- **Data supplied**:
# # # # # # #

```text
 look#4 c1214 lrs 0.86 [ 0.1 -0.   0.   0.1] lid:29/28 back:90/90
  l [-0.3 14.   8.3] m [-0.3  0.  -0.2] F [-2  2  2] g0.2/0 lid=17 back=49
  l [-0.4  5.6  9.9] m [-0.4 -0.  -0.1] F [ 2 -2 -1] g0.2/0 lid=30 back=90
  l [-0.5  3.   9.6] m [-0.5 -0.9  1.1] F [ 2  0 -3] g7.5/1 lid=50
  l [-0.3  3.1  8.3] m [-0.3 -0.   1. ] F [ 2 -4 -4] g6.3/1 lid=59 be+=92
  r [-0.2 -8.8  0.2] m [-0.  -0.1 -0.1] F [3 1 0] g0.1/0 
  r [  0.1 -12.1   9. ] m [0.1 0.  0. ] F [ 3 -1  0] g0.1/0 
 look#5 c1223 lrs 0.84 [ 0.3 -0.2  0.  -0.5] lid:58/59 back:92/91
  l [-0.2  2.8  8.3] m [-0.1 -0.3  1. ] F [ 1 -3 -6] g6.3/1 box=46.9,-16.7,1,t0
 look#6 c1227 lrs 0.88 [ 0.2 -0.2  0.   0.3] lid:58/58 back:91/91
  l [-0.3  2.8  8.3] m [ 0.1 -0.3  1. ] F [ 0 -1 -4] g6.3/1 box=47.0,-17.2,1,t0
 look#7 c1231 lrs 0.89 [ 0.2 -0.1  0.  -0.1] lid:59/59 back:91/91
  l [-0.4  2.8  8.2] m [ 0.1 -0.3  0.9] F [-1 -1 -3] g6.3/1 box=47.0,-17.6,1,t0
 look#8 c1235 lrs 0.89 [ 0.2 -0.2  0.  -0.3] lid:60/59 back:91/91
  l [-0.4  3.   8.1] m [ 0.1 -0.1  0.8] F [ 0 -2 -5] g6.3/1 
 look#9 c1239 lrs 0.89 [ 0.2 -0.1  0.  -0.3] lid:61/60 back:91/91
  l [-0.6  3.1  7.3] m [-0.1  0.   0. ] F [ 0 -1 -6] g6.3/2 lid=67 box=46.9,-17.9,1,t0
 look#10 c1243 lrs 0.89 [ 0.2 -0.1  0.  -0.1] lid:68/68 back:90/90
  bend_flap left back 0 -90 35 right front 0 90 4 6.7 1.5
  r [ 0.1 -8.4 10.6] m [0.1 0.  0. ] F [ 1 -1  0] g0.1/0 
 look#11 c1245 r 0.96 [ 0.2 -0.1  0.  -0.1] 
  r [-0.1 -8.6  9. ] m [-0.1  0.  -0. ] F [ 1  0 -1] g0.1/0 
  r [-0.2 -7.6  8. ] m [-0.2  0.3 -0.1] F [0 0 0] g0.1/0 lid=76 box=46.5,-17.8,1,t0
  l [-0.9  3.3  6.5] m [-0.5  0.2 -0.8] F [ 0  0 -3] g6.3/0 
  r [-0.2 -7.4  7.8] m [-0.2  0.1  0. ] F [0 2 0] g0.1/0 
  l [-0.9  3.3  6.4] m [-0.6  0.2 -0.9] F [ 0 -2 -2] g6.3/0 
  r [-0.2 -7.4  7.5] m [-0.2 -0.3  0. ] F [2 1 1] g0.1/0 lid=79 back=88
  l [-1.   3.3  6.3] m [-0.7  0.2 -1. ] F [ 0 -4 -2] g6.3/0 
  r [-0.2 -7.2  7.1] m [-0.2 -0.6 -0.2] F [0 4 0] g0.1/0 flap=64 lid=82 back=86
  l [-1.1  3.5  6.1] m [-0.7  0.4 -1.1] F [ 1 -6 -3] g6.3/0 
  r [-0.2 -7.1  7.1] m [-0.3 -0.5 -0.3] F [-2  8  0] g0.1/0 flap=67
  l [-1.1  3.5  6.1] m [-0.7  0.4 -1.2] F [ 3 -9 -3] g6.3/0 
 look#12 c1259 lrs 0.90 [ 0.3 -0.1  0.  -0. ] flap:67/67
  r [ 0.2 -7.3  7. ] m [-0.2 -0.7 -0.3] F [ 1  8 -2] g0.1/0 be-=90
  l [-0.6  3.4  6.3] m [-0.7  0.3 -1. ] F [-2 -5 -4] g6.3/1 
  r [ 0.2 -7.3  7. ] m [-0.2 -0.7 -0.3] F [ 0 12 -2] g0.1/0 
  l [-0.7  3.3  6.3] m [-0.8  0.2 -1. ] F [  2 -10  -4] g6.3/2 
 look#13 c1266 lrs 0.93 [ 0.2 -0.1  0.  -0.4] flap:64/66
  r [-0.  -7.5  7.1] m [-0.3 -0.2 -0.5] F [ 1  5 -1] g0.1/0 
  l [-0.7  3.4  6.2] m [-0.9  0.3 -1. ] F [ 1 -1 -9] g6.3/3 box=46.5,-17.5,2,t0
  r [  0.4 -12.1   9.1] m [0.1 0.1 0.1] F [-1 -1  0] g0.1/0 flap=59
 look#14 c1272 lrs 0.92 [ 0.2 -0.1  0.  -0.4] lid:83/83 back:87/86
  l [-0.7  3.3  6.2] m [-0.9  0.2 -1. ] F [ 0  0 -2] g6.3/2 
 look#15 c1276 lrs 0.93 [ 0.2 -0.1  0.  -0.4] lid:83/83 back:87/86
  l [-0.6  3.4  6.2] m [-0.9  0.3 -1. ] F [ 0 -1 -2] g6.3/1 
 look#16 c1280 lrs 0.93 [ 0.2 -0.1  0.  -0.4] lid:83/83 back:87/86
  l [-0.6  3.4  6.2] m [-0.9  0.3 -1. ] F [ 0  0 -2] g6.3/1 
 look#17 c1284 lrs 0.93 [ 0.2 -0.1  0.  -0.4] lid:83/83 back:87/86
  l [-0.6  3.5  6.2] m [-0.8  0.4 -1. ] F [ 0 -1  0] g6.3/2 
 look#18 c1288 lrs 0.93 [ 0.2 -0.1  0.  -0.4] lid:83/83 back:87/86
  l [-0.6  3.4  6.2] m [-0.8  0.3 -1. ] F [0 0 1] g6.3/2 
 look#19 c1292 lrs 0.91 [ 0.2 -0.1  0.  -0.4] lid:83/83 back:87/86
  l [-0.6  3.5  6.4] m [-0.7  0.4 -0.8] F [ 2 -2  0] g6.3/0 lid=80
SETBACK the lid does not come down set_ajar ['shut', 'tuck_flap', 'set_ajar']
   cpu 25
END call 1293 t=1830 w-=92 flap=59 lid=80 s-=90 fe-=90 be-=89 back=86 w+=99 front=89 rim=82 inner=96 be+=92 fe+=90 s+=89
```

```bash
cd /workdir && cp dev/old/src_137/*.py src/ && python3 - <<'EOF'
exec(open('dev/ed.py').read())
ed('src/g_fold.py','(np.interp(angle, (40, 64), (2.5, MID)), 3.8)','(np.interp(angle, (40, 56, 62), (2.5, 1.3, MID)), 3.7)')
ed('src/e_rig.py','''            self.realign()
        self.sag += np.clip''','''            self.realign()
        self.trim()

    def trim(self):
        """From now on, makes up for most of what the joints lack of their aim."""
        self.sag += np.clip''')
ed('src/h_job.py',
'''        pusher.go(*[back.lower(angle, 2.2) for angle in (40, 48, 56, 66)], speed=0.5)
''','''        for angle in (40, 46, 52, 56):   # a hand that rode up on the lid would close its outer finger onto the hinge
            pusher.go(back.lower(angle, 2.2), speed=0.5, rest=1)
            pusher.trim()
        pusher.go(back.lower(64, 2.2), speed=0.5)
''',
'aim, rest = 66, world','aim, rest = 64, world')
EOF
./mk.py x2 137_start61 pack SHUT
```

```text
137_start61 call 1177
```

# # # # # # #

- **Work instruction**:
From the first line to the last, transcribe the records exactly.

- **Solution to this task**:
```text
 look#4 c1214 lrs 0.86 [ 0.1 -0.   0.   0.1] lid:29/28 back:90/90
  l [-0.3 14.   8.3] m [-0.3  0.  -0.2] F [-2  2  2] g0.2/0 lid=17 back=49
  l [-0.4  5.6  9.9] m [-0.4 -0.  -0.1] F [ 2 -2 -1] g0.2/0 lid=30 back=90
  l [-0.5  3.   9.6] m [-0.5 -0.9  1.1] F [ 2  0 -3] g7.5/1 lid=50
  l [-0.3  3.1  8.3] m [-0.3 -0.   1. ] F [ 2 -4 -4] g6.3/1 lid=59 be+=92
  r [-0.2 -8.8  0.2] m [-0.  -0.1 -0.1] F [3 1 0] g0.1/0 
  r [  0.1 -12.1   9. ] m [0.1 0.  0. ] F [ 3 -1  0] g0.1/0 
 look#5 c1223 lrs 0.84 [ 0.3 -0.2  0.  -0.5] lid:58/59 back:92/91
  l [-0.2  2.8  8.3] m [-0.1 -0.3  1. ] F [ 1 -3 -6] g6.3/1 box=46.9,-16.7,1,t0
 look#6 c1227 lrs 0.88 [ 0.2 -0.2  0.   0.3] lid:58/58 back:91/91
  l [-0.3  2.8  8.3] m [ 0.1 -0.3  1. ] F [ 0 -1 -4] g6.3/1 box=47.0,-17.2,1,t0
 look#7 c1231 lrs 0.89 [ 0.2 -0.1  0.  -0.1] lid:59/59 back:91/91
  l [-0.4  2.8  8.2] m [ 0.1 -0.3  0.9] F [-1 -1 -3] g6.3/1 box=47.0,-17.6,1,t0
 look#8 c1235 lrs 0.89 [ 0.2 -0.2  0.  -0.3] lid:60/59 back:91/91
  l [-0.4  3.   8.1] m [ 0.1 -0.1  0.8] F [ 0 -2 -5] g6.3/1 
 look#9 c1239 lrs 0.89 [ 0.2 -0.1  0.  -0.3] lid:61/60 back:91/91
  l [-0.6  3.1  7.3] m [-0.1  0.   0. ] F [ 0 -1 -6] g6.3/2 lid=67 box=46.9,-17.9,1,t0
 look#10 c1243 lrs 0.89 [ 0.2 -0.1  0.  -0.1] lid:68/68 back:90/90
  bend_flap left back 0 -90 35 right front 0 90 4 6.7 1.5
  r [ 0.1 -8.4 10.6] m [0.1 0.  0. ] F [ 1 -1  0] g0.1/0 
 look#11 c1245 r 0.96 [ 0.2 -0.1  0.  -0.1] 
  r [-0.1 -8.6  9. ] m [-0.1  0.  -0. ] F [ 1  0 -1] g0.1/0 
  r [-0.2 -7.6  8. ] m [-0.2  0.3 -0.1] F [0 0 0] g0.1/0 lid=76 box=46.5,-17.8,1,t0
  l [-0.9  3.3  6.5] m [-0.5  0.2 -0.8] F [ 0  0 -3] g6.3/0 
  r [-0.2 -7.4  7.8] m [-0.2  0.1  0. ] F [0 2 0] g0.1/0 
  l [-0.9  3.3  6.4] m [-0.6  0.2 -0.9] F [ 0 -2 -2] g6.3/0 
  r [-0.2 -7.4  7.5] m [-0.2 -0.3  0. ] F [2 1 1] g0.1/0 lid=79 back=88
  l [-1.   3.3  6.3] m [-0.7  0.2 -1. ] F [ 0 -4 -2] g6.3/0 
  r [-0.2 -7.2  7.1] m [-0.2 -0.6 -0.2] F [0 4 0] g0.1/0 flap=64 lid=82 back=86
  l [-1.1  3.5  6.1] m [-0.7  0.4 -1.1] F [ 1 -6 -3] g6.3/0 
  r [-0.2 -7.1  7.1] m [-0.3 -0.5 -0.3] F [-2  8  0] g0.1/0 flap=67
  l [-1.1  3.5  6.1] m [-0.7  0.4 -1.2] F [ 3 -9 -3] g6.3/0 
 look#12 c1259 lrs 0.90 [ 0.3 -0.1  0.  -0. ] flap:67/67
  r [ 0.2 -7.3  7. ] m [-0.2 -0.7 -0.3] F [ 1  8 -2] g0.1/0 be-=90
  l [-0.6  3.4  6.3] m [-0.7  0.3 -1. ] F [-2 -5 -4] g6.3/1 
  r [ 0.2 -7.3  7. ] m [-0.2 -0.7 -0.3] F [ 0 12 -2] g0.1/0 
  l [-0.7  3.3  6.3] m [-0.8  0.2 -1. ] F [  2 -10  -4] g6.3/2 
 look#13 c1266 lrs 0.93 [ 0.2 -0.1  0.  -0.4] flap:64/66
  r [-0.  -7.5  7.1] m [-0.3 -0.2 -0.5] F [ 1  5 -1] g0.1/0 
  l [-0.7  3.4  6.2] m [-0.9  0.3 -1. ] F [ 1 -1 -9] g6.3/3 box=46.5,-17.5,2,t0
  r [  0.4 -12.1   9.1] m [0.1 0.1 0.1] F [-1 -1  0] g0.1/0 flap=59
 look#14 c1272 lrs 0.92 [ 0.2 -0.1  0.  -0.4] lid:83/83 back:87/86
  l [-0.7  3.3  6.2] m [-0.9  0.2 -1. ] F [ 0  0 -2] g6.3/2 
 look#15 c1276 lrs 0.93 [ 0.2 -0.1  0.  -0.4] lid:83/83 back:87/86
  l [-0.6  3.4  6.2] m [-0.9  0.3 -1. ] F [ 0 -1 -2] g6.3/1 
 look#16 c1280 lrs 0.93 [ 0.2 -0.1  0.  -0.4] lid:83/83 back:87/86
  l [-0.6  3.4  6.2] m [-0.9  0.3 -1. ] F [ 0  0 -2] g6.3/1 
 look#17 c1284 lrs 0.93 [ 0.2 -0.1  0.  -0.4] lid:83/83 back:87/86
  l [-0.6  3.5  6.2] m [-0.8  0.4 -1. ] F [ 0 -1  0] g6.3/2 
 look#18 c1288 lrs 0.93 [ 0.2 -0.1  0.  -0.4] lid:83/83 back:87/86
  l [-0.6  3.4  6.2] m [-0.8  0.3 -1. ] F [0 0 1] g6.3/2 
 look#19 c1292 lrs 0.91 [ 0.2 -0.1  0.  -0.4] lid:83/83 back:87/86
  l [-0.6  3.5  6.4] m [-0.7  0.4 -0.8] F [ 2 -2  0] g6.3/0 lid=80
SETBACK the lid does not come down set_ajar ['shut', 'tuck_flap', 'set_ajar']
   cpu 25
END call 1293 t=1830 w-=92 flap=59 lid=80 s-=90 fe-=90 be-=89 back=86 w+=99 front=89 rim=82 inner=96 be+=92 fe+=90 s+=89
```

```bash
cd /workdir && cp dev/old/src_137/*.py src/ && python3 - <<'EOF'
exec(open('dev/ed.py').read())
ed('src/g_fold.py','(np.interp(angle, (40, 64), (2.5, MID)), 3.8)','(np.interp(angle, (40, 56, 62), (2.5, 1.3, MID)), 3.7)')
ed('src/e_rig.py','''            self.realign()
        self.sag += np.clip''','''            self.realign()
        self.trim()

    def trim(self):
        """From now on, makes up for most of what the joints lack of their aim."""
        self.sag += np.clip''')
ed('src/h_job.py',
'''        pusher.go(*[back.lower(angle, 2.2) for angle in (40, 48, 56, 66)], speed=0.5)
''','''        for angle in (40, 46, 52, 56):   # a hand that rode up on the lid would close its outer finger onto the hinge
            pusher.go(back.lower(angle, 2.2), speed=0.5, rest=1)
            pusher.trim()
        pusher.go(back.lower(64, 2.2), speed=0.5)
''',
'aim, rest = 66, world','aim, rest = 64, world')
EOF
./mk.py x2 137_start61 pack SHUT
```

```text
137_start61 call 1177
```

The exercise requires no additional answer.